A Prefeitura de Santos foi "surpreendida" na manhã desta quarta-feira, 3 de dezembro, com a paralisação dos servidores da SEADOMI (Seção de Atendimento Domiciliar). O setor fica no 1º andar do Centro Integrado de Acesso e Regulação em Saúde Dr. David Capistrano Filho – unidade da Secretaria Municipal de Saúde.

Não foi por acaso que destacamos a palavra "surpreendida" entre aspas. Embora não tivesse conhecimento do ato realizado pelos servidores, há muito tempo o governo municipal sabe quais são as demandas e reivindicações desses trabalhadores. Com cartazes e faixas denunciando os problemas enfrentados diariamente, os servidores se deslocaram até os semáforos da Rua Barão de Paranapiacaba e da Avenida Ana Costa para expor à população a motivação do protesto.

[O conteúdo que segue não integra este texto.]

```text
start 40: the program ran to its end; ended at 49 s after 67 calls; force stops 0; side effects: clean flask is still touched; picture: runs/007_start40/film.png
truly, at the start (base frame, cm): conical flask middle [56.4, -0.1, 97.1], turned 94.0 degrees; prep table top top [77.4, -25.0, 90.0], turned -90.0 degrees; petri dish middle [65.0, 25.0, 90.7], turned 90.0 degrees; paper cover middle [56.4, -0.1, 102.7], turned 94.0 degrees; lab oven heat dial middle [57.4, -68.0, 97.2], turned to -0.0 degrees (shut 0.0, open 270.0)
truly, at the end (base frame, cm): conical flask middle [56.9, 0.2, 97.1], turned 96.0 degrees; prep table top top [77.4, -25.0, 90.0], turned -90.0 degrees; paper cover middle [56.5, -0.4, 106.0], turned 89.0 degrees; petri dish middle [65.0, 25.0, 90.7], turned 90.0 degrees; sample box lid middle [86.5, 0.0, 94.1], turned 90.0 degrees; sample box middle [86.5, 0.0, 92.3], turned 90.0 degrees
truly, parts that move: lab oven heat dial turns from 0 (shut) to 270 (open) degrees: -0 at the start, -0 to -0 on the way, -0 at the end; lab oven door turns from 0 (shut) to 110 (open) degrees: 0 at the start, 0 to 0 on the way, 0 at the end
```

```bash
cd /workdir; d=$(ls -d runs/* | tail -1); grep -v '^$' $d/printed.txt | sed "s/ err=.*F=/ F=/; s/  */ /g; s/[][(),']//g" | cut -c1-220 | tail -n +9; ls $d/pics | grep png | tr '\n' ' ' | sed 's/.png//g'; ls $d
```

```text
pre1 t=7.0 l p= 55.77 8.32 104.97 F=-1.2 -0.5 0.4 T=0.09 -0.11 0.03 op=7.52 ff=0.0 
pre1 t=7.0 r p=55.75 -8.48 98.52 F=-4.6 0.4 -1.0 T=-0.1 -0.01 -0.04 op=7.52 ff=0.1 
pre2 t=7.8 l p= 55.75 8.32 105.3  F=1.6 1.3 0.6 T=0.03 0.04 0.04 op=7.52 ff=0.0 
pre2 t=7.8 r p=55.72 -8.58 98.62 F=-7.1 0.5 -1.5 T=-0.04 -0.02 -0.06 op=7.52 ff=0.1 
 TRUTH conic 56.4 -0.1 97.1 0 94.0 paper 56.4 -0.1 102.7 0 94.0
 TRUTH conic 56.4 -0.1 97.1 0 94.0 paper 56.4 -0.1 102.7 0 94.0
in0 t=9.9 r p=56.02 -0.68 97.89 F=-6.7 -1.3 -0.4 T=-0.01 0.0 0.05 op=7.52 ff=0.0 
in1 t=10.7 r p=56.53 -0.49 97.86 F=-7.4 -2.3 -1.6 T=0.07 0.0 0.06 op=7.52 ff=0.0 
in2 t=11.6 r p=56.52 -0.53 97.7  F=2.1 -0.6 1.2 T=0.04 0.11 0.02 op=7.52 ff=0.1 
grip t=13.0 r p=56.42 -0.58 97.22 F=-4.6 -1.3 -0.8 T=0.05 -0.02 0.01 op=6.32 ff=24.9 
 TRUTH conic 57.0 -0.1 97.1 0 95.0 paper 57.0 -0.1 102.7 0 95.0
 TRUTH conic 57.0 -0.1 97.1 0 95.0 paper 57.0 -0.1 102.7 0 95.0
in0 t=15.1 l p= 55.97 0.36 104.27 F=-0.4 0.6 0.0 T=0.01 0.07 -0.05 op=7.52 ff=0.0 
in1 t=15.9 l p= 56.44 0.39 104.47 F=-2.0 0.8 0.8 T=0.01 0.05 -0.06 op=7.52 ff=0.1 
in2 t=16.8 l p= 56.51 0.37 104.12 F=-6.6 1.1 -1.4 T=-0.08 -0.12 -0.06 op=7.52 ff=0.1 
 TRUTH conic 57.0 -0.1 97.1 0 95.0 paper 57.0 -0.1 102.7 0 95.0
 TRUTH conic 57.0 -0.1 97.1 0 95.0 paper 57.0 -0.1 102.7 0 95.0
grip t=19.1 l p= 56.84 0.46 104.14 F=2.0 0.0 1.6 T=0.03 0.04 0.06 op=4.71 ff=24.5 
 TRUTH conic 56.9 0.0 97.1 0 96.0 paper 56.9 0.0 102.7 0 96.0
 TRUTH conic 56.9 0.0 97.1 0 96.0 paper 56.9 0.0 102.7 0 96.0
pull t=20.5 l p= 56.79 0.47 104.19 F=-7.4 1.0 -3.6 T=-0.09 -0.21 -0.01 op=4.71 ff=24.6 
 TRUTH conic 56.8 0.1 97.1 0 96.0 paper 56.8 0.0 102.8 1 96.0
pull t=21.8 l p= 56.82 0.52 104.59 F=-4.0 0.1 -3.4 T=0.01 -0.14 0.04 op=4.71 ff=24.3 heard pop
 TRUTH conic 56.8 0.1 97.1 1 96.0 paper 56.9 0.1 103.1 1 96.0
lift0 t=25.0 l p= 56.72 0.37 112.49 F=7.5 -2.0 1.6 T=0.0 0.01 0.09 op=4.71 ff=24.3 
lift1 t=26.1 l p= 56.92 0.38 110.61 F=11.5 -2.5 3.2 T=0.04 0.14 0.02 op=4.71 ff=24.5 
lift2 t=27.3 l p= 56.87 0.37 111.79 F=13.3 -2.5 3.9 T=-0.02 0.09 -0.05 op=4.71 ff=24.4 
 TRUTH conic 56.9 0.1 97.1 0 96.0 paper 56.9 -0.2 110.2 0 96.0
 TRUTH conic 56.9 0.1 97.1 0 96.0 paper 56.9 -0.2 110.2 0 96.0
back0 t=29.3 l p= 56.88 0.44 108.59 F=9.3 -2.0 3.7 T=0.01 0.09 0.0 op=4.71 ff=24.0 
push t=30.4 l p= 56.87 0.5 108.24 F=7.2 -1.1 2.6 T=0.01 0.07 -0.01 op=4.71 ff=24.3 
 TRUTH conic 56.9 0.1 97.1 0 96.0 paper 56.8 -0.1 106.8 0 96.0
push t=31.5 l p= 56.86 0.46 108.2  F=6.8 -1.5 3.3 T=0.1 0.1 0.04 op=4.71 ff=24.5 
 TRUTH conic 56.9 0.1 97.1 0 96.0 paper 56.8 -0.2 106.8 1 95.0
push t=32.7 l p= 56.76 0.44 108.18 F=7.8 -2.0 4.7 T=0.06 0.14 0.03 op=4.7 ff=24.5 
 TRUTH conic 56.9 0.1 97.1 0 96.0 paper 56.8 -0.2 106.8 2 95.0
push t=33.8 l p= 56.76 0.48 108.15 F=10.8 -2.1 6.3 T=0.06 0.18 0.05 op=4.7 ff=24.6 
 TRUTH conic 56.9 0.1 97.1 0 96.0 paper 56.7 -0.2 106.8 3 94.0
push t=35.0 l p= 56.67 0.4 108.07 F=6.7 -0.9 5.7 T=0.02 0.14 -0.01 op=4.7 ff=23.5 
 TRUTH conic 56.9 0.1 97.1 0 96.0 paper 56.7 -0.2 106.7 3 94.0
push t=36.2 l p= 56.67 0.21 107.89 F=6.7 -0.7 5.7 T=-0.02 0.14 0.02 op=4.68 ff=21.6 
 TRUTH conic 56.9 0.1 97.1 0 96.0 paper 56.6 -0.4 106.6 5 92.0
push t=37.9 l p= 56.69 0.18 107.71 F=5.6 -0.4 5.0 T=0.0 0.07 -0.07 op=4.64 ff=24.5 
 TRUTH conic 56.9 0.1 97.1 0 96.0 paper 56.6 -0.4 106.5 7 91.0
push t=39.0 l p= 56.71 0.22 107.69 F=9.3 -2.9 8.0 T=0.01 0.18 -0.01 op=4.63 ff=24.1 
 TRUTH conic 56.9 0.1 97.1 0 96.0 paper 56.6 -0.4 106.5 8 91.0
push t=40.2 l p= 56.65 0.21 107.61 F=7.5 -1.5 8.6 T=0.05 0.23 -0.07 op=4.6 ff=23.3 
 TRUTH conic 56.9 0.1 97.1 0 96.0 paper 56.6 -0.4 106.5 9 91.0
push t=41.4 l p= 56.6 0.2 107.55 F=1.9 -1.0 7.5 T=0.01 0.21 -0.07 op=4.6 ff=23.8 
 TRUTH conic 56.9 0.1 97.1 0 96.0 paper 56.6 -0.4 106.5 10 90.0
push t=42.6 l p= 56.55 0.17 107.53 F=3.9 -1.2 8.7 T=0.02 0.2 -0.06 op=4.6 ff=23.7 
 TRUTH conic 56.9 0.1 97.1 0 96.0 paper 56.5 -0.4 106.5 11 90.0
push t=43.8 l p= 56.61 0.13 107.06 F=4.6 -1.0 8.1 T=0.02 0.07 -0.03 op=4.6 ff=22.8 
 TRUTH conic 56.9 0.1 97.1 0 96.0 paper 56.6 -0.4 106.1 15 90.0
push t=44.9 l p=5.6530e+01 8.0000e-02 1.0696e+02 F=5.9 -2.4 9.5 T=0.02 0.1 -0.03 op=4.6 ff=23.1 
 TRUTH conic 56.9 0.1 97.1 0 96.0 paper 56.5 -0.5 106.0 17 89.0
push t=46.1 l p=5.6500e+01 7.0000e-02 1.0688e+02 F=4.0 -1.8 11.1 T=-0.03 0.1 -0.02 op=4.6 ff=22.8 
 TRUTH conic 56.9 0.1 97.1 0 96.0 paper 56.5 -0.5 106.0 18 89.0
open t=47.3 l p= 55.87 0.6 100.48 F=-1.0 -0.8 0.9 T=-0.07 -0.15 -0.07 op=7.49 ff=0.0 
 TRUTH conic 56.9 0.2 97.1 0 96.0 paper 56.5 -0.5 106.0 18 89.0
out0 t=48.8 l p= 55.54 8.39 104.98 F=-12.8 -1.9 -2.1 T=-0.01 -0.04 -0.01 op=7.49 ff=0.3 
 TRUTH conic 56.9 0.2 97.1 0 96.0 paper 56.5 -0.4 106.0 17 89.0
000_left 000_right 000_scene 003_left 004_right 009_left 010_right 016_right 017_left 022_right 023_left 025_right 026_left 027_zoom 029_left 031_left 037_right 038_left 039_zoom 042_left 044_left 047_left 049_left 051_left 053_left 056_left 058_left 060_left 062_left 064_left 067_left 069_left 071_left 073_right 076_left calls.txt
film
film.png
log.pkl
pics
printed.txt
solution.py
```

Aos trabalhadores que passavam a pé ou de carro pela região, foi entregue um manifesto com os principais problemas enfrentados. "Trabalhamos há quase dois anos em salas super aquecidas, sem ar condicionado, onde o calor é insuportável. Temos, inclusive, comprado ventiladores com nosso próprio dinheiro para que consigamos permanecer nas salas e realizarmos nosso trabalho. Além disso,  a SEADOMI armazena medicações e dietas que precisam ficar em temperatura adequada que em virtude do calor excessivo, estragam ou perdem sua eficácia, tendo que ser inutilizadas, causando prejuízo aos cofres públicos", destaca um dos trechos da carta.

O estopim

Os trabalhadores chegaram no limite e sobram razões para isso. A paciência esgotou diante do descaso da Prefeitura que, após muita enrolação, comprou os aparelhos de ar condicionado um ano atrás sem qualquer medida concreta para garantir a instalação. Prova disso é o fato de que há mais de seis meses os aparelhos se encontravam embalados no setor. A solução encontrada nessa semana, de intenso calor, foi inusitada: retirar um ar condicionado da unidade e transferir para outro setor. Sem qualquer explicação ou justificativa.

Uma luta de toda a categoria

É uma contradição revoltante ver que os trabalhadores responsáveis por humanizar o tratamento médico de pacientes não recebem do seu empregador postura semelhante. Não é de hoje que o Sindicato vem denunciando o sucateamento da unidade, que carece de infraestrutura mínima para dar condições dignas de trabalho aos servidores.

É dessa forma, oferecendo condições degradantes de trabalho e, por consequência, péssimos serviços à população, que o governo pavimenta a justificativa para terceirizar áreas estratégicas, como a saúde neste caso, para as Organizações Sociais.

É contra essa lógica que lutamos. Neste sentido, não podemos deixar de lembrar a todos os servidores que a luta travada pelos trabalhadores do SEADOMI não é isolada. Pelo contrário, se incorpora à luta de toda a categoria contra a privatização dos serviços públicos.

Assim como o estopim das jornadas de junho foram "apenas vinte centavos", o estopim desta paralisação foi o "ar condicionado", mas existem muitos outros problemas. Sabemos que a gota d'água não é a raiz do problema e, por isso, cada luta imediata, cada luta específica por melhores condições de trabalho pode e deve se converter numa luta de toda a categoria em defesa do serviço público, contra as terceirizações.